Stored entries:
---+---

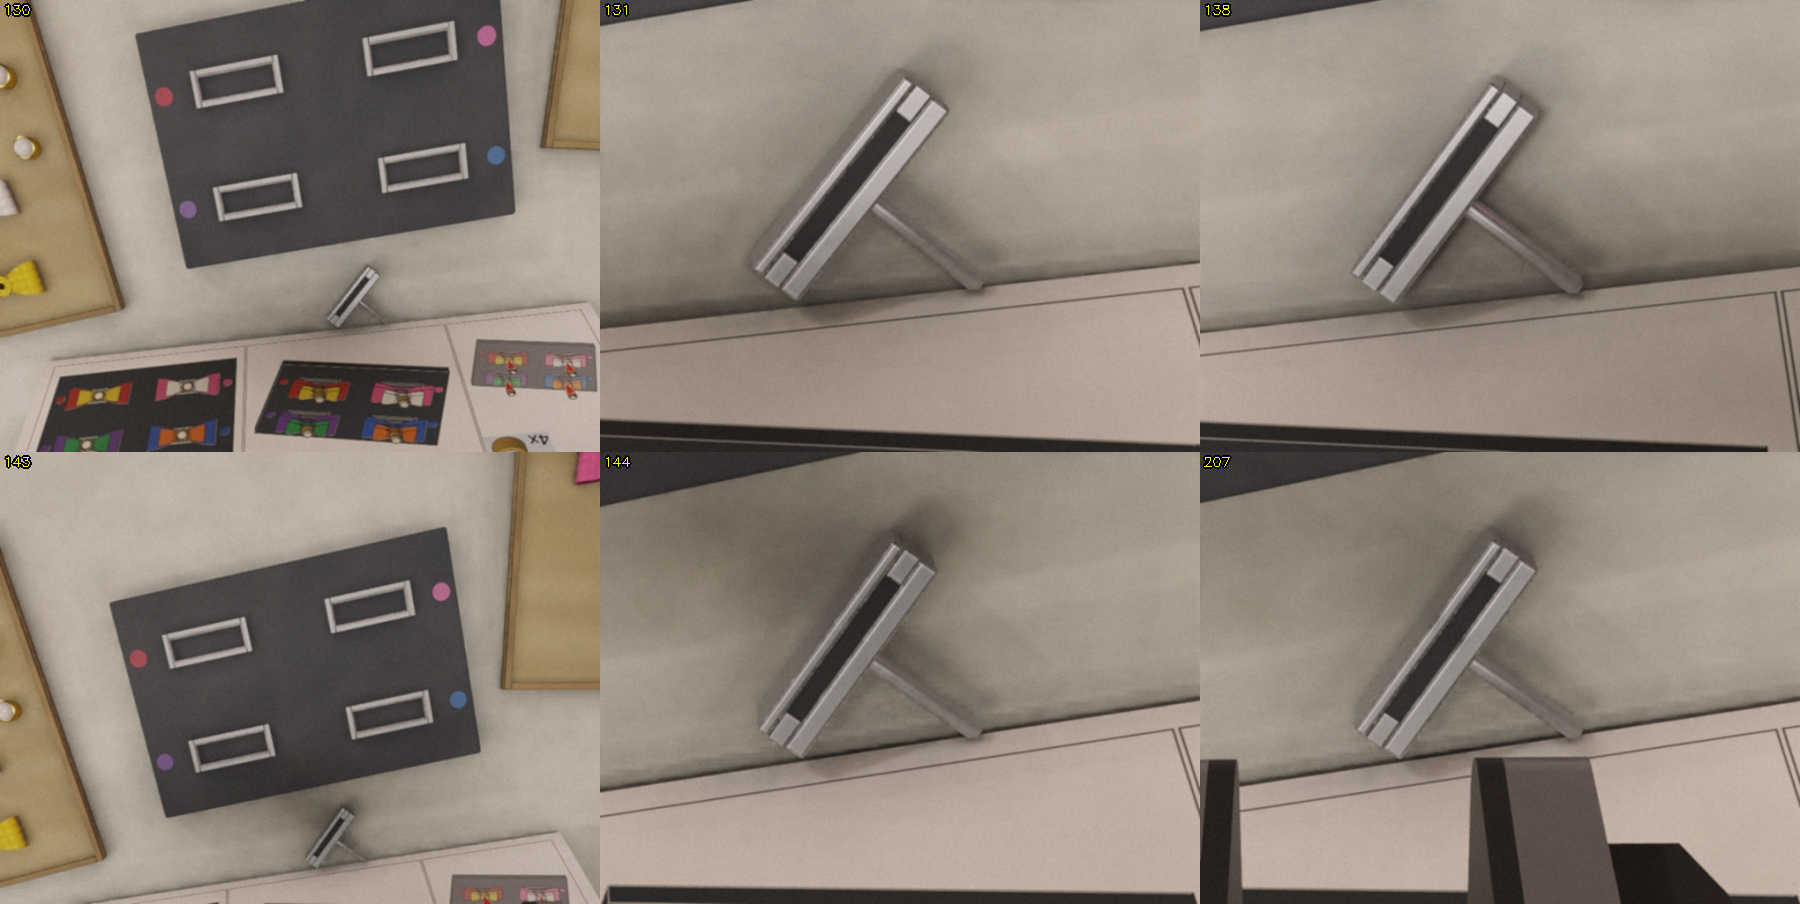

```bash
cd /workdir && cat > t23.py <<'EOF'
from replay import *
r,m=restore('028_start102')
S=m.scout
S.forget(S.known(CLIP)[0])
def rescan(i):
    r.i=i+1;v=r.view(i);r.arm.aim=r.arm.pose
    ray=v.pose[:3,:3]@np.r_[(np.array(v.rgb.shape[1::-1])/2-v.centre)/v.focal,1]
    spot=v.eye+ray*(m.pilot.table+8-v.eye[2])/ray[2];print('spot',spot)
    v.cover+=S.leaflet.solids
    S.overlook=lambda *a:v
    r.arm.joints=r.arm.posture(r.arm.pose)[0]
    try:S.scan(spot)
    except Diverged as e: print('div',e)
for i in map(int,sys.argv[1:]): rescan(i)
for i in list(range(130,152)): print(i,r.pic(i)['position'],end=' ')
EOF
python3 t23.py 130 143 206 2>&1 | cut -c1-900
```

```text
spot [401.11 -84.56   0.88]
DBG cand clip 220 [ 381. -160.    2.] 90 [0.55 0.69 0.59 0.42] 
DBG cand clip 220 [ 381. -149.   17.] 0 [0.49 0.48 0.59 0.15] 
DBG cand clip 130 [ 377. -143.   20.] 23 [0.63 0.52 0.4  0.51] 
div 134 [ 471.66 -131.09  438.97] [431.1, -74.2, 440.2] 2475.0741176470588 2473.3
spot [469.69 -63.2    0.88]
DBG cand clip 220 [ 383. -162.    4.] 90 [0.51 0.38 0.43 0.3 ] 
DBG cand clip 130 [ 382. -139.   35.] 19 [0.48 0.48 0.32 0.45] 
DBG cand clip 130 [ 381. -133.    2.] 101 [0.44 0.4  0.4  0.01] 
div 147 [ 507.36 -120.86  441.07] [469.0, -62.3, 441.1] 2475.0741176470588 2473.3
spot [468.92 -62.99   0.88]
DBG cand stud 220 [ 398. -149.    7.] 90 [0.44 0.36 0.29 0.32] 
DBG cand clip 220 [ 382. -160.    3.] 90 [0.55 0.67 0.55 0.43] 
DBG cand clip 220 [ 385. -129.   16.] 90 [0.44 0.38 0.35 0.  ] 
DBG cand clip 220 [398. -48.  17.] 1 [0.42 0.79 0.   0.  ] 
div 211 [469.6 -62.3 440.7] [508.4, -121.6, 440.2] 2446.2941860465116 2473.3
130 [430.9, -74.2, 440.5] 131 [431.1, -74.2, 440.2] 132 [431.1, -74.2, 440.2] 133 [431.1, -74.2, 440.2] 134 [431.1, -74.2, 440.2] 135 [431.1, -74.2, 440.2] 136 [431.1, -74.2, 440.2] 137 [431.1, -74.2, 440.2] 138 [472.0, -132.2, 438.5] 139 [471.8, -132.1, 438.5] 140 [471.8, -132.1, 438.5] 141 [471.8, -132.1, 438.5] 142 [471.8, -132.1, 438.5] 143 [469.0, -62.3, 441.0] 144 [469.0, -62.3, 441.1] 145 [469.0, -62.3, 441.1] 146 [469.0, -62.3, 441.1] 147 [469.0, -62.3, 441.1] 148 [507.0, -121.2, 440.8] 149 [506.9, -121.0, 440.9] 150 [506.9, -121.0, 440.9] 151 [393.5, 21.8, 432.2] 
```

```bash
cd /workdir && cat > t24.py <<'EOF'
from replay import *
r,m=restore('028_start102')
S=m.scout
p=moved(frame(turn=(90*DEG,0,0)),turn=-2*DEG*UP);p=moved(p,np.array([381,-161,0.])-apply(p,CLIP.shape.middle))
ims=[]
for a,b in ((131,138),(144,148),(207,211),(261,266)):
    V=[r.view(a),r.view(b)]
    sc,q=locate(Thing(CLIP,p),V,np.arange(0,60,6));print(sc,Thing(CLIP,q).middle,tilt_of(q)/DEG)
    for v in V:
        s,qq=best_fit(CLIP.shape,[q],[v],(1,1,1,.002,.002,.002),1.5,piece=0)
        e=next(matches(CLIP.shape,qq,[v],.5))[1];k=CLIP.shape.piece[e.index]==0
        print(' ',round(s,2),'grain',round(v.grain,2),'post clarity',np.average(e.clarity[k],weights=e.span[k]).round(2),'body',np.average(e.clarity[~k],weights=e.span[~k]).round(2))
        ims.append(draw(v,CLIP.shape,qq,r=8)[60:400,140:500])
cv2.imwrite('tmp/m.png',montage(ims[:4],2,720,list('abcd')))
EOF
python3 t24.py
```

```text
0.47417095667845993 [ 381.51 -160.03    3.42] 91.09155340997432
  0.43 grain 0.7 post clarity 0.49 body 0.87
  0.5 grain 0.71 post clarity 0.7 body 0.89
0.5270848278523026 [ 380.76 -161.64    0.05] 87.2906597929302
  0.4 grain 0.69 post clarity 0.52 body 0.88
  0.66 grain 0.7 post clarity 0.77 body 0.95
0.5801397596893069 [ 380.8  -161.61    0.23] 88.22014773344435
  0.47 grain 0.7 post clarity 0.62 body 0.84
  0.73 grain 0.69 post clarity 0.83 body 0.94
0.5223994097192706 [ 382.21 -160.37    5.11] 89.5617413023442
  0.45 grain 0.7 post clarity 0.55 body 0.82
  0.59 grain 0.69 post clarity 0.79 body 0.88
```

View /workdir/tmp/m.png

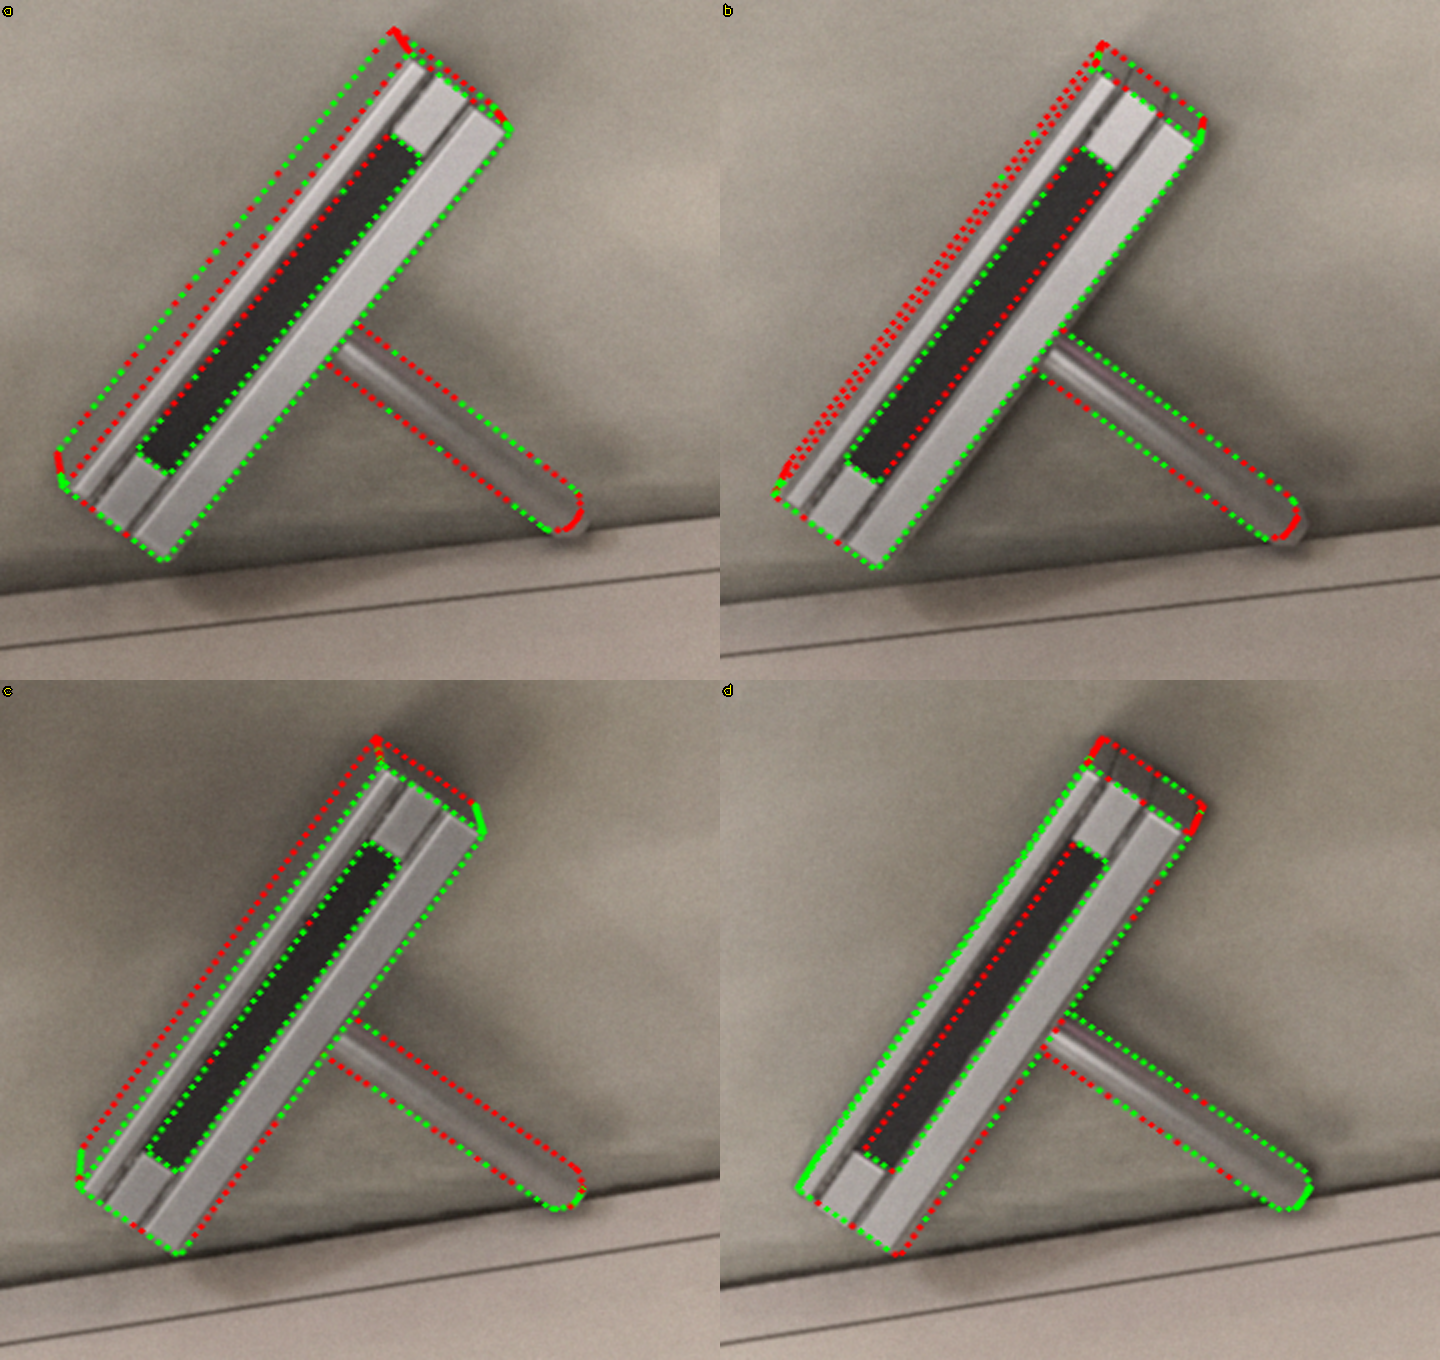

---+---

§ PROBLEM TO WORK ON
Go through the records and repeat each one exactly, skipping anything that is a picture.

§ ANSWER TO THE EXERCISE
```bash
cd /workdir && cat > t23.py <<'EOF'
from replay import *
r,m=restore('028_start102')
S=m.scout
S.forget(S.known(CLIP)[0])
def rescan(i):
    r.i=i+1;v=r.view(i);r.arm.aim=r.arm.pose
    ray=v.pose[:3,:3]@np.r_[(np.array(v.rgb.shape[1::-1])/2-v.centre)/v.focal,1]
    spot=v.eye+ray*(m.pilot.table+8-v.eye[2])/ray[2];print('spot',spot)
    v.cover+=S.leaflet.solids
    S.overlook=lambda *a:v
    r.arm.joints=r.arm.posture(r.arm.pose)[0]
    try:S.scan(spot)
    except Diverged as e: print('div',e)
for i in map(int,sys.argv[1:]): rescan(i)
for i in list(range(130,152)): print(i,r.pic(i)['position'],end=' ')
EOF
python3 t23.py 130 143 206 2>&1 | cut -c1-900
```

```text
spot [401.11 -84.56   0.88]
DBG cand clip 220 [ 381. -160.    2.] 90 [0.55 0.69 0.59 0.42] 
DBG cand clip 220 [ 381. -149.   17.] 0 [0.49 0.48 0.59 0.15] 
DBG cand clip 130 [ 377. -143.   20.] 23 [0.63 0.52 0.4  0.51] 
div 134 [ 471.66 -131.09  438.97] [431.1, -74.2, 440.2] 2475.0741176470588 2473.3
spot [469.69 -63.2    0.88]
DBG cand clip 220 [ 383. -162.    4.] 90 [0.51 0.38 0.43 0.3 ] 
DBG cand clip 130 [ 382. -139.   35.] 19 [0.48 0.48 0.32 0.45] 
DBG cand clip 130 [ 381. -133.    2.] 101 [0.44 0.4  0.4  0.01] 
div 147 [ 507.36 -120.86  441.07] [469.0, -62.3, 441.1] 2475.0741176470588 2473.3
spot [468.92 -62.99   0.88]
DBG cand stud 220 [ 398. -149.    7.] 90 [0.44 0.36 0.29 0.32] 
DBG cand clip 220 [ 382. -160.    3.] 90 [0.55 0.67 0.55 0.43] 
DBG cand clip 220 [ 385. -129.   16.] 90 [0.44 0.38 0.35 0.  ] 
DBG cand clip 220 [398. -48.  17.] 1 [0.42 0.79 0.   0.  ] 
div 211 [469.6 -62.3 440.7] [508.4, -121.6, 440.2] 2446.2941860465116 2473.3
130 [430.9, -74.2, 440.5] 131 [431.1, -74.2, 440.2] 132 [431.1, -74.2, 440.2] 133 [431.1, -74.2, 440.2] 134 [431.1, -74.2, 440.2] 135 [431.1, -74.2, 440.2] 136 [431.1, -74.2, 440.2] 137 [431.1, -74.2, 440.2] 138 [472.0, -132.2, 438.5] 139 [471.8, -132.1, 438.5] 140 [471.8, -132.1, 438.5] 141 [471.8, -132.1, 438.5] 142 [471.8, -132.1, 438.5] 143 [469.0, -62.3, 441.0] 144 [469.0, -62.3, 441.1] 145 [469.0, -62.3, 441.1] 146 [469.0, -62.3, 441.1] 147 [469.0, -62.3, 441.1] 148 [507.0, -121.2, 440.8] 149 [506.9, -121.0, 440.9] 150 [506.9, -121.0, 440.9] 151 [393.5, 21.8, 432.2] 
```

```bash
cd /workdir && cat > t24.py <<'EOF'
from replay import *
r,m=restore('028_start102')
S=m.scout
p=moved(frame(turn=(90*DEG,0,0)),turn=-2*DEG*UP);p=moved(p,np.array([381,-161,0.])-apply(p,CLIP.shape.middle))
ims=[]
for a,b in ((131,138),(144,148),(207,211),(261,266)):
    V=[r.view(a),r.view(b)]
    sc,q=locate(Thing(CLIP,p),V,np.arange(0,60,6));print(sc,Thing(CLIP,q).middle,tilt_of(q)/DEG)
    for v in V:
        s,qq=best_fit(CLIP.shape,[q],[v],(1,1,1,.002,.002,.002),1.5,piece=0)
        e=next(matches(CLIP.shape,qq,[v],.5))[1];k=CLIP.shape.piece[e.index]==0
        print(' ',round(s,2),'grain',round(v.grain,2),'post clarity',np.average(e.clarity[k],weights=e.span[k]).round(2),'body',np.average(e.clarity[~k],weights=e.span[~k]).round(2))
        ims.append(draw(v,CLIP.shape,qq,r=8)[60:400,140:500])
cv2.imwrite('tmp/m.png',montage(ims[:4],2,720,list('abcd')))
EOF
python3 t24.py
```

```text
0.47417095667845993 [ 381.51 -160.03    3.42] 91.09155340997432
  0.43 grain 0.7 post clarity 0.49 body 0.87
  0.5 grain 0.71 post clarity 0.7 body 0.89
0.5270848278523026 [ 380.76 -161.64    0.05] 87.2906597929302
  0.4 grain 0.69 post clarity 0.52 body 0.88
  0.66 grain 0.7 post clarity 0.77 body 0.95
0.5801397596893069 [ 380.8  -161.61    0.23] 88.22014773344435
  0.47 grain 0.7 post clarity 0.62 body 0.84
  0.73 grain 0.69 post clarity 0.83 body 0.94
0.5223994097192706 [ 382.21 -160.37    5.11] 89.5617413023442
  0.45 grain 0.7 post clarity 0.55 body 0.82
  0.59 grain 0.69 post clarity 0.79 body 0.88
```

View /workdir/tmp/m.png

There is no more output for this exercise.